March 31 (Bloomberg) -- Vodafone Group Plc will buy an additional 33 percent stake in its Indian joint venture for $5 billion after partner Essar Group exercised an option to sell the holding in India’s third-largest mobile-phone operator.
The deal will raise Vodafone’s stake to 75 percent. Essar will exit the company after it implemented a put option over 22 percent of the venture, Vodafone said in a statement today. Vodafone exercised its call option to buy an 11 percent stake.
The deal is a boost for Vodafone Chief Executive Officer Vittorio Colao as Essar failed to gain a higher valuation for part of its stake in Vodafone Essar. Essar, founded by billionaires Shashi and Ravi Ruia, had an option to sell its entire 33 percent stake for $5 billion to Vodafone or to sell a smaller stake at an independently appraised fair market value.
“The advantage for Vodafone is that they don’t have to consider the other shareholder now,” Guy Peddy, an analyst at Macquarie Securities in London, said via phone. “It was expected and was in Vodafone’s numbers.”
Vodafone had already set aside the $5 billion cash payment within its net debt of 30 billion pounds ($48 billion). Vodafone shares dropped 1.9 percent to 176.5 pence in London trading.
The deal will increase Vodafone’s direct equity stake in the venture to 75 percent, spokesman Ben Padovan said via phone. The British company will comply with local rules, he said. India doesn’t allow foreign companies to own more than 74 percent in a local mobile-phone operator.
“They’ll have to sell that 1 percent to some Indian entity, or they’ll have to consider an initial public offering,” said Naveen Kulkarni, an analyst with MF Global in Mumbai.
Final settlement of the deal is predicted to be no later than November this year, Vodafone said.
Essar spokesman Rabin Ghosh declined to comment.
Vodafone is increasing its stake in the venture in one of its fastest growing markets. India was one of the “jewels” in the three months through December, Colao said in February.
While Vodafone is expanding in India, it is seeking to exit from French mobile-phone operator SFR. Vodafone holds 44 percent of SFR, while Vivendi, which owns the rest, has said it wants full control of the unit.

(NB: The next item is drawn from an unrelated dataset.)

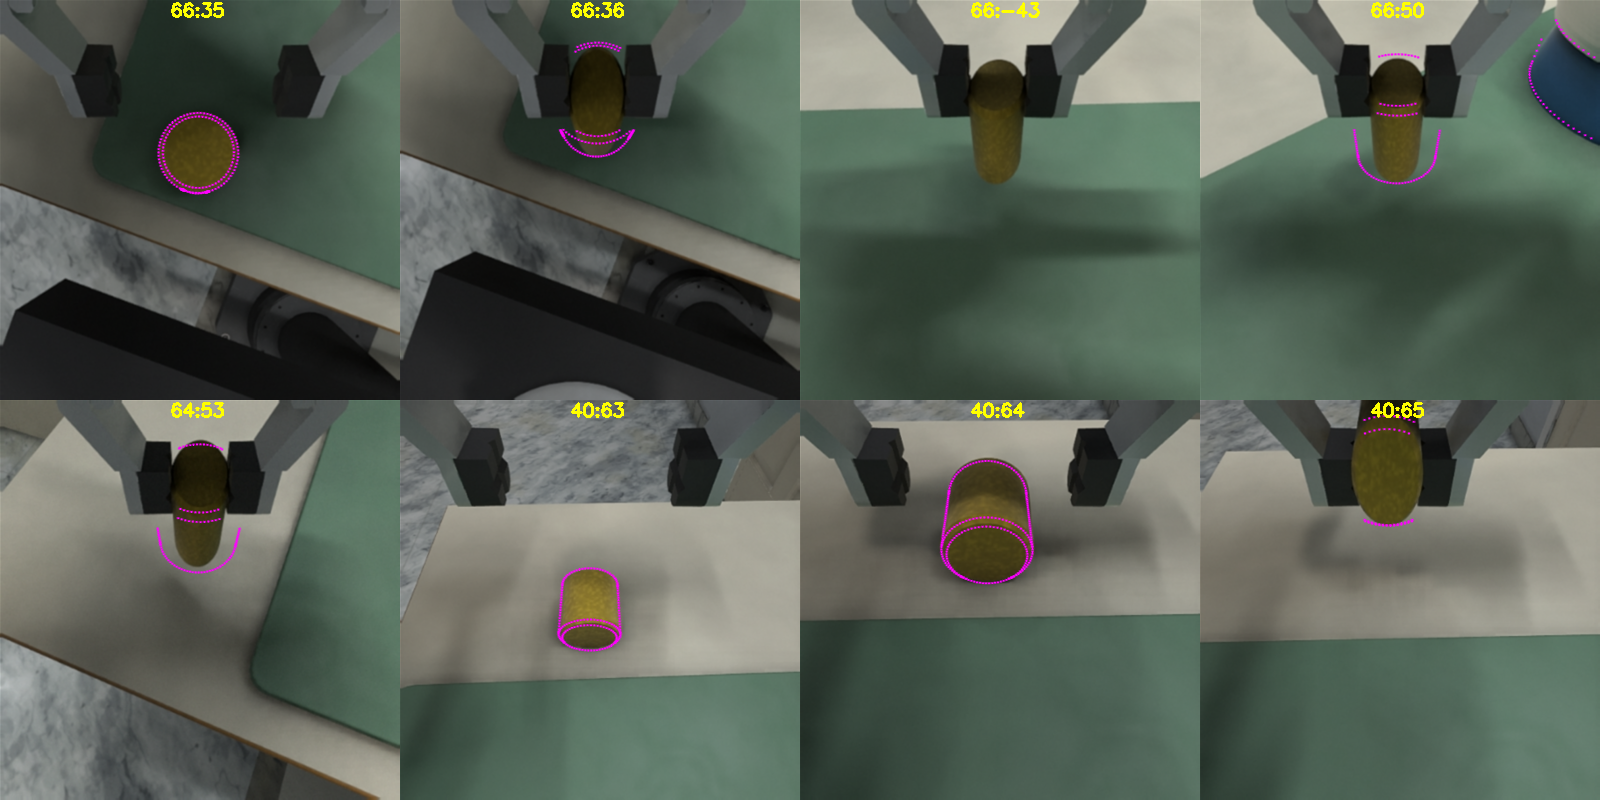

Colao, who last year sold Vodafone’s $6.5 billion stake in China Mobile Ltd. in his biggest divestment since he took charge in 2008, is reviewing all the company’s minority interests amid pressure from shareholders to squeeze more out of the investments.
Last year, bankers valued Vodafone Essar at between $13 billion and $18 billion when Essar considered an initial public offering for the Indian venture, one person familiar with the matter said earlier this year. That would have valued Essar’s stake at $4.3 billion to $6 billion.
Vodafone, based in Newbury, England, bought a 67 percent stake in Hutchison Essar for $10.7 billion in 2007. Vodafone’s outlook for India soured a year after its entry, when six new national licenses were awarded.
Vodafone in May took a $3.3 billion charge for the Indian unit, citing “intense price competition.” Vodafone competes against more than a dozen operators in the world’s second-largest market for mobile-phone customers.
Since then, prospects have improved. Vodafone’s service revenue from India increased by 17 percent in the fiscal third quarter. The Indian wireless market is forecast by Stamford, Connecticut-based Gartner Inc. to exceed 993 million users by the end of 2014.
Standard Chartered Plc advised Essar Group on the transaction, and Vodafone used Goldman Sachs Group Inc. UBS AG was hired as a third investment bank to help reach a valuation of the Indian joint venture.